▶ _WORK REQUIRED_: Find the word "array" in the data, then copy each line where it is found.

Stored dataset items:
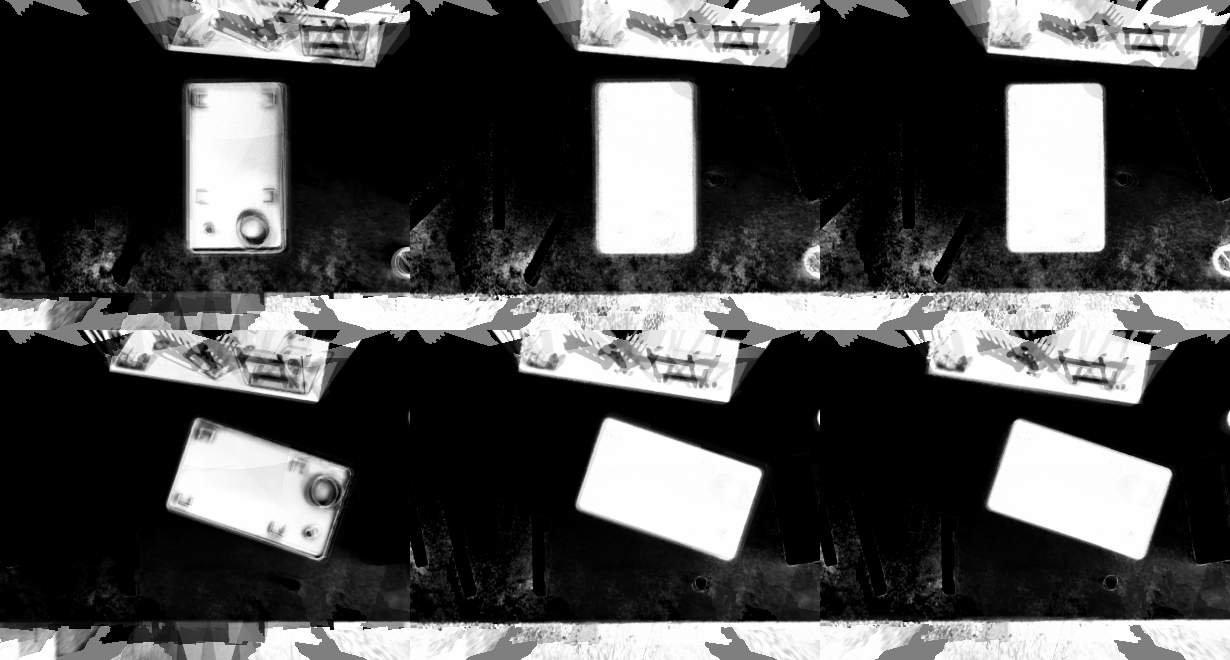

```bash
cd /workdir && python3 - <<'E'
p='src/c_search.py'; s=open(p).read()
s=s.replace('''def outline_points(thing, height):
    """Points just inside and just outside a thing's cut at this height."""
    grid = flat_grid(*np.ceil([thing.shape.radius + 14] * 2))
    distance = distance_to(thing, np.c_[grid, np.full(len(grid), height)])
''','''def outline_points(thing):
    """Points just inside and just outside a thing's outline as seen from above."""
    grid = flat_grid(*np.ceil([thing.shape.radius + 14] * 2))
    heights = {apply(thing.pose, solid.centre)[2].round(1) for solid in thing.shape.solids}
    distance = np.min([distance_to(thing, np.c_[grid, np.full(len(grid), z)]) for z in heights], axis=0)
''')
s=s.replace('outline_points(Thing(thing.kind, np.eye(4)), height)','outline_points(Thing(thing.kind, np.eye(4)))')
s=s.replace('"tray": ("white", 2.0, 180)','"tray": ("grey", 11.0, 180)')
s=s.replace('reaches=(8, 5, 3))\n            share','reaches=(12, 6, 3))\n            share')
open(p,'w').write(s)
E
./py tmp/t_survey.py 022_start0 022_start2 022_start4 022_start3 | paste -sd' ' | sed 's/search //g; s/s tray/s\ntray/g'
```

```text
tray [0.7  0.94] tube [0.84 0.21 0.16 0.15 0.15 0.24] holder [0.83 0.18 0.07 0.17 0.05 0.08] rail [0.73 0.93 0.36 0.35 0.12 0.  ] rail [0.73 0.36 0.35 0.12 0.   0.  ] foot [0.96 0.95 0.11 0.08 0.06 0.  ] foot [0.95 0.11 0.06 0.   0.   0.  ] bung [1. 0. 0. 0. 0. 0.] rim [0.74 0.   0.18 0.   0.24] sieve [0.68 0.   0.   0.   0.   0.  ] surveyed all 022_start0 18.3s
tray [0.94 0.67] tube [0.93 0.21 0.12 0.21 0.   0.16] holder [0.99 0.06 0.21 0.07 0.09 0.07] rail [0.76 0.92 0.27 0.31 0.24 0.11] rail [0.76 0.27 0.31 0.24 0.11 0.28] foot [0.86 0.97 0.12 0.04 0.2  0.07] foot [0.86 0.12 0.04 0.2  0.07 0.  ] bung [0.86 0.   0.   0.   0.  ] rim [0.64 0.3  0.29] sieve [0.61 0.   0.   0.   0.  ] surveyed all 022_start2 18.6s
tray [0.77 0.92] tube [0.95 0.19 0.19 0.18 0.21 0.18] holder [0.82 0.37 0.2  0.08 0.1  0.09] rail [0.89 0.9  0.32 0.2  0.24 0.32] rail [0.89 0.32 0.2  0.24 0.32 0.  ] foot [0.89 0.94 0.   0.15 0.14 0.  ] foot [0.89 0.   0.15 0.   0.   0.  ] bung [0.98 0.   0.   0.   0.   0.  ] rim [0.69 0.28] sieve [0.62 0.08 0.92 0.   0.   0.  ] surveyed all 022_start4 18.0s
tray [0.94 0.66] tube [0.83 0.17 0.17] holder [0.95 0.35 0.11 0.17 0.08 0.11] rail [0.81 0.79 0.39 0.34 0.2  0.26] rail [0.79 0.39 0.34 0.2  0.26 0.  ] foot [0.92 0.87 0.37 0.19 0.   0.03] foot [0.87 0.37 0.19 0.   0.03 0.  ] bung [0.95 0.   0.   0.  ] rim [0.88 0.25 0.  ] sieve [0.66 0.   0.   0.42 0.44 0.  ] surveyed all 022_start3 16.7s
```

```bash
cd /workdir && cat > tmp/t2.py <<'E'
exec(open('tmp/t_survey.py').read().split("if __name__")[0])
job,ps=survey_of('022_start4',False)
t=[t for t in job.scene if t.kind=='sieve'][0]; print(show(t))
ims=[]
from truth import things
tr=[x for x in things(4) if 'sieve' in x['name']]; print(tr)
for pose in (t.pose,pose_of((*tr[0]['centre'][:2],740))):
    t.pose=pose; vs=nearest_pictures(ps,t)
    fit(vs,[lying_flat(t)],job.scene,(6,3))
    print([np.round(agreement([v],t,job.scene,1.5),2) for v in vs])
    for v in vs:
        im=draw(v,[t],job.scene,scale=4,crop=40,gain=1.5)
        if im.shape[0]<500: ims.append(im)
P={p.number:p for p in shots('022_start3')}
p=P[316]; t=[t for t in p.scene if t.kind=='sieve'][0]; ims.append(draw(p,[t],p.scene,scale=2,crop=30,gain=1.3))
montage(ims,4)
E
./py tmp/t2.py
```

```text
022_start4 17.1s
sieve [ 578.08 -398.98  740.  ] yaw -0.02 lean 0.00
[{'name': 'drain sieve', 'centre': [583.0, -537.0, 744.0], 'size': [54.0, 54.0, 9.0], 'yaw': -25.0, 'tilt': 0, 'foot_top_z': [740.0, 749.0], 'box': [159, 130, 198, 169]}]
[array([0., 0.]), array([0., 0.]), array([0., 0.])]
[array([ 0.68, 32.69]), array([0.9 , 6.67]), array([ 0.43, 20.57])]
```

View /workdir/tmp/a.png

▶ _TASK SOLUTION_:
[array([0., 0.]), array([0., 0.]), array([0., 0.])]
[array([ 0.68, 32.69]), array([0.9 , 6.67]), array([ 0.43, 20.57])]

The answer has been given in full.